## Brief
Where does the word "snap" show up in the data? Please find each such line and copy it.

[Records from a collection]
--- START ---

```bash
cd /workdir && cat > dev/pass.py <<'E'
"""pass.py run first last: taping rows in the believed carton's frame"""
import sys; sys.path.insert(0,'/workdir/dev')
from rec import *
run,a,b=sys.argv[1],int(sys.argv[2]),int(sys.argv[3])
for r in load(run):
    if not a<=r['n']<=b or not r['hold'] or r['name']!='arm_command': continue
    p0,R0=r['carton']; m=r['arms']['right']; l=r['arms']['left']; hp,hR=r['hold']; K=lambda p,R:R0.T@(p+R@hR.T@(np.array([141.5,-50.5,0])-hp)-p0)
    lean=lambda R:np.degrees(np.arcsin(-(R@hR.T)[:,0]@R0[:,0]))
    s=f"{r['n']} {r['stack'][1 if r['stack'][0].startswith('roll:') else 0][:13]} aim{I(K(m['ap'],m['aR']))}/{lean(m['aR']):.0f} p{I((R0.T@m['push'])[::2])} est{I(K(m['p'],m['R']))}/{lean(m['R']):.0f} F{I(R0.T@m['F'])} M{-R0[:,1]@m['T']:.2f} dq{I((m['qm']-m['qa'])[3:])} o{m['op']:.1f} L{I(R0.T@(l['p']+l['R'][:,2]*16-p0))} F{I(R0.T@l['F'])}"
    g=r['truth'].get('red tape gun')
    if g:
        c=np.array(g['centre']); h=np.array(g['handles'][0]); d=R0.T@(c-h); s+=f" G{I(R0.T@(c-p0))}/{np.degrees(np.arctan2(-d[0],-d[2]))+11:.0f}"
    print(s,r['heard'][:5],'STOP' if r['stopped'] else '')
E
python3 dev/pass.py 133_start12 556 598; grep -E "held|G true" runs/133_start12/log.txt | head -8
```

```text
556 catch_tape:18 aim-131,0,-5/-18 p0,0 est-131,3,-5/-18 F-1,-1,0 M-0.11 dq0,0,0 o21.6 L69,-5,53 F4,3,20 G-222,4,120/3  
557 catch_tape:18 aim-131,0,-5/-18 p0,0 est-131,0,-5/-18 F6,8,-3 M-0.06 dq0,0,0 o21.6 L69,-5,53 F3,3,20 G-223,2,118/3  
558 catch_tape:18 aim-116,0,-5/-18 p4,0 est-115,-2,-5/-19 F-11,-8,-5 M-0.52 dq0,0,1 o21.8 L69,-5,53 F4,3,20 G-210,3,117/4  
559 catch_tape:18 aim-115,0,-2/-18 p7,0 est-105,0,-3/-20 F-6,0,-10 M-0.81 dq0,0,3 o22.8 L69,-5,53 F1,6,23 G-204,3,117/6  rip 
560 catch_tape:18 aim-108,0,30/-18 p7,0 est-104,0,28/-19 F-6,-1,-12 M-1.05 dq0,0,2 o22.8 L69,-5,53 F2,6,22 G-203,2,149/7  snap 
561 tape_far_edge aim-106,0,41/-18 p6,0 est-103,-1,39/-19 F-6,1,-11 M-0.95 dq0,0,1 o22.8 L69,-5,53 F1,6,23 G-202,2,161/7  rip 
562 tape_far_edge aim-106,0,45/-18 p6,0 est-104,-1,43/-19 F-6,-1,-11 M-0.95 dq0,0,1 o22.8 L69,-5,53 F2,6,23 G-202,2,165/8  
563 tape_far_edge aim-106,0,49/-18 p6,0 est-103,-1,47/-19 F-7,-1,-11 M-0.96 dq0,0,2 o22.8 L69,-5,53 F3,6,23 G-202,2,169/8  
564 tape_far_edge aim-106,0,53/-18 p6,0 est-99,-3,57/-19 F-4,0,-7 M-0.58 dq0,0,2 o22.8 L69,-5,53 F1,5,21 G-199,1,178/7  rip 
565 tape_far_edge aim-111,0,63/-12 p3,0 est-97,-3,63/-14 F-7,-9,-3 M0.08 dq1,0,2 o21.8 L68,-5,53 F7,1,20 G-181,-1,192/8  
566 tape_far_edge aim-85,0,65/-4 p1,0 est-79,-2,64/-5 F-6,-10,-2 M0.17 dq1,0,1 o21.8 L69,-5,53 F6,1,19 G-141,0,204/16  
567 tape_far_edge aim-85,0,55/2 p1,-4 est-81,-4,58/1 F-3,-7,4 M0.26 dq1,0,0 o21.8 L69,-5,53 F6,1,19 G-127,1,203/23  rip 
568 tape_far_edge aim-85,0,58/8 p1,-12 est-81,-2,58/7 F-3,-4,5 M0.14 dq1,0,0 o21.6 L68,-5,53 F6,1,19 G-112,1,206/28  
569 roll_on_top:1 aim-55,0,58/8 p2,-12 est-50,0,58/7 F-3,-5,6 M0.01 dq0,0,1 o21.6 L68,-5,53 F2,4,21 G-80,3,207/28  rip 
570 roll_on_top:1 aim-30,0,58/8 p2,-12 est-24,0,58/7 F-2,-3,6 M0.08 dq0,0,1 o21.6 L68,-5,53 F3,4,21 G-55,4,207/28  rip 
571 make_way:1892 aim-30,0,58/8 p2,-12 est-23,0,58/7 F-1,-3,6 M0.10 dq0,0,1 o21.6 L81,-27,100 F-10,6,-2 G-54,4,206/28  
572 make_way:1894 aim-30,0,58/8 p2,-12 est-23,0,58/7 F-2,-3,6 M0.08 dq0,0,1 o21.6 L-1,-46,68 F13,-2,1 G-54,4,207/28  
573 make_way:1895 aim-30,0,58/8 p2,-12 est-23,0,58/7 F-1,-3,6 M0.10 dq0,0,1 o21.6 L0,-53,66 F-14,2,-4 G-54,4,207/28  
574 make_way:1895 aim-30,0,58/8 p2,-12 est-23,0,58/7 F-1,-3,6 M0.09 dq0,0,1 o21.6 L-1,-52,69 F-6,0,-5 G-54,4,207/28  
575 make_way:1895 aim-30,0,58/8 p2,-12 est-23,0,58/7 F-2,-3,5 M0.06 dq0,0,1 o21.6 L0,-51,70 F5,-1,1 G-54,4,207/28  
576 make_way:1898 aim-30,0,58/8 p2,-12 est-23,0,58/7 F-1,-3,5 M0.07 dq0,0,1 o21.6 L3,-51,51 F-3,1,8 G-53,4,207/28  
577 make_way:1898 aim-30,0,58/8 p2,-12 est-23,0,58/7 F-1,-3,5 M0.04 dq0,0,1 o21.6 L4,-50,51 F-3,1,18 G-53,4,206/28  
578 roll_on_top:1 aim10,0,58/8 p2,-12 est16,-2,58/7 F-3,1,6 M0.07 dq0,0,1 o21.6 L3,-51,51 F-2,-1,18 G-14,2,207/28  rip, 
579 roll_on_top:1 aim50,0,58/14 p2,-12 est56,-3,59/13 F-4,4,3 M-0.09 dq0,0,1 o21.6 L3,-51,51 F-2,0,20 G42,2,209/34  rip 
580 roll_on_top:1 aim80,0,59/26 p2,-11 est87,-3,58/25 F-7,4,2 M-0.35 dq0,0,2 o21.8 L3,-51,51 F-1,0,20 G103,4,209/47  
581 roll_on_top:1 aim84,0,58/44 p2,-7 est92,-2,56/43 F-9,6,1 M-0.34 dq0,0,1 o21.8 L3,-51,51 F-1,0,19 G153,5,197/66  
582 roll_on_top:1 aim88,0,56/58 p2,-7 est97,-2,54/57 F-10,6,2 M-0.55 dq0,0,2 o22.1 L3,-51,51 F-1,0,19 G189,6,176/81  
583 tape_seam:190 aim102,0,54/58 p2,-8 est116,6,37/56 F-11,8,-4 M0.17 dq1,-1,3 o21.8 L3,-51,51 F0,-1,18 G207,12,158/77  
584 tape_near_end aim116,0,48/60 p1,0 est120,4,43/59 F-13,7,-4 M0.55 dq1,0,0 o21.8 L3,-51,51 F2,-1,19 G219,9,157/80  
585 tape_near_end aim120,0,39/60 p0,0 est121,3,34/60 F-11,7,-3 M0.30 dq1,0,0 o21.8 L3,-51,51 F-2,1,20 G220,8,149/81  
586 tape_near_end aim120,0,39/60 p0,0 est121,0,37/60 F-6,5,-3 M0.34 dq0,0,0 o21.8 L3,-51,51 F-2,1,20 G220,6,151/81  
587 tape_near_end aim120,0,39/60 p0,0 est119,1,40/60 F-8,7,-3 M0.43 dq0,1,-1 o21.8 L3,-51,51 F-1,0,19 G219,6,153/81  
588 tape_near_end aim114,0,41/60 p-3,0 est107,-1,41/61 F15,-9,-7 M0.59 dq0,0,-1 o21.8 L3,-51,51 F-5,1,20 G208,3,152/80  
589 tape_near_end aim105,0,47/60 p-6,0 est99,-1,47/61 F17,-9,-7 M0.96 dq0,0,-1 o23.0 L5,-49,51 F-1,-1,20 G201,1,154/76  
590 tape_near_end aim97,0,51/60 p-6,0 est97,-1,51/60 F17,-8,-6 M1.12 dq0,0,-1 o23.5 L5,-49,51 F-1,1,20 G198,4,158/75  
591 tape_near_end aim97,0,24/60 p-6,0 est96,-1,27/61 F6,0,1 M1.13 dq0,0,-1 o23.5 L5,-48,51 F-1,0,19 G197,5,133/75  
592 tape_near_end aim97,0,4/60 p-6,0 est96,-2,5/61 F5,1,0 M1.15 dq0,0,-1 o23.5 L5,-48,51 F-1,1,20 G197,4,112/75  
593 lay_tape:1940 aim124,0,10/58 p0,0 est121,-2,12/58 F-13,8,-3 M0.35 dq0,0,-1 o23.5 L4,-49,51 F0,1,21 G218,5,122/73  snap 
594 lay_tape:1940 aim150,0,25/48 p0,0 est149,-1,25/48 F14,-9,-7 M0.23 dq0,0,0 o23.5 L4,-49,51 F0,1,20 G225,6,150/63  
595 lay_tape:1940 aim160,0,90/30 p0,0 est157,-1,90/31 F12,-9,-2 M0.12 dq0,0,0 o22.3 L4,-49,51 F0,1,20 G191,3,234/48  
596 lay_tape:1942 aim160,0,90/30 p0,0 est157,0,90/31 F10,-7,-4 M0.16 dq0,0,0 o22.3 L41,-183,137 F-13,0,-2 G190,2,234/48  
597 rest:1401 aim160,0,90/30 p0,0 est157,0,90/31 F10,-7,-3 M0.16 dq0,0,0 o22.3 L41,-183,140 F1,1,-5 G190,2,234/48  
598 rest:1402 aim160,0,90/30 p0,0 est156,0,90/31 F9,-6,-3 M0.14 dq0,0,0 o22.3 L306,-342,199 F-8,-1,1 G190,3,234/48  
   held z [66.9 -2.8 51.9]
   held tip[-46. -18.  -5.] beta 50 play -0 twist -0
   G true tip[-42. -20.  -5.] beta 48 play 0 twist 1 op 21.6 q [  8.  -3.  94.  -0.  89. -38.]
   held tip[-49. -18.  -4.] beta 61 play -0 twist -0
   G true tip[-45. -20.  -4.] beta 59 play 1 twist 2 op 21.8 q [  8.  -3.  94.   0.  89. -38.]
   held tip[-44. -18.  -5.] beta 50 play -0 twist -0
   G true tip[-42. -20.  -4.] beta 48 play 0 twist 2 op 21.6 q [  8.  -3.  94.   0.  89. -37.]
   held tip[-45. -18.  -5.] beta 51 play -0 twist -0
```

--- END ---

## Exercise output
560 catch_tape:18 aim-108,0,30/-18 p7,0 est-104,0,28/-19 F-6,-1,-12 M-1.05 dq0,0,2 o22.8 L69,-5,53 F2,6,22 G-203,2,149/7  snap 
593 lay_tape:1940 aim124,0,10/58 p0,0 est121,-2,12/58 F-13,8,-3 M0.35 dq0,0,-1 o23.5 L4,-49,51 F0,1,21 G218,5,122/73  snap 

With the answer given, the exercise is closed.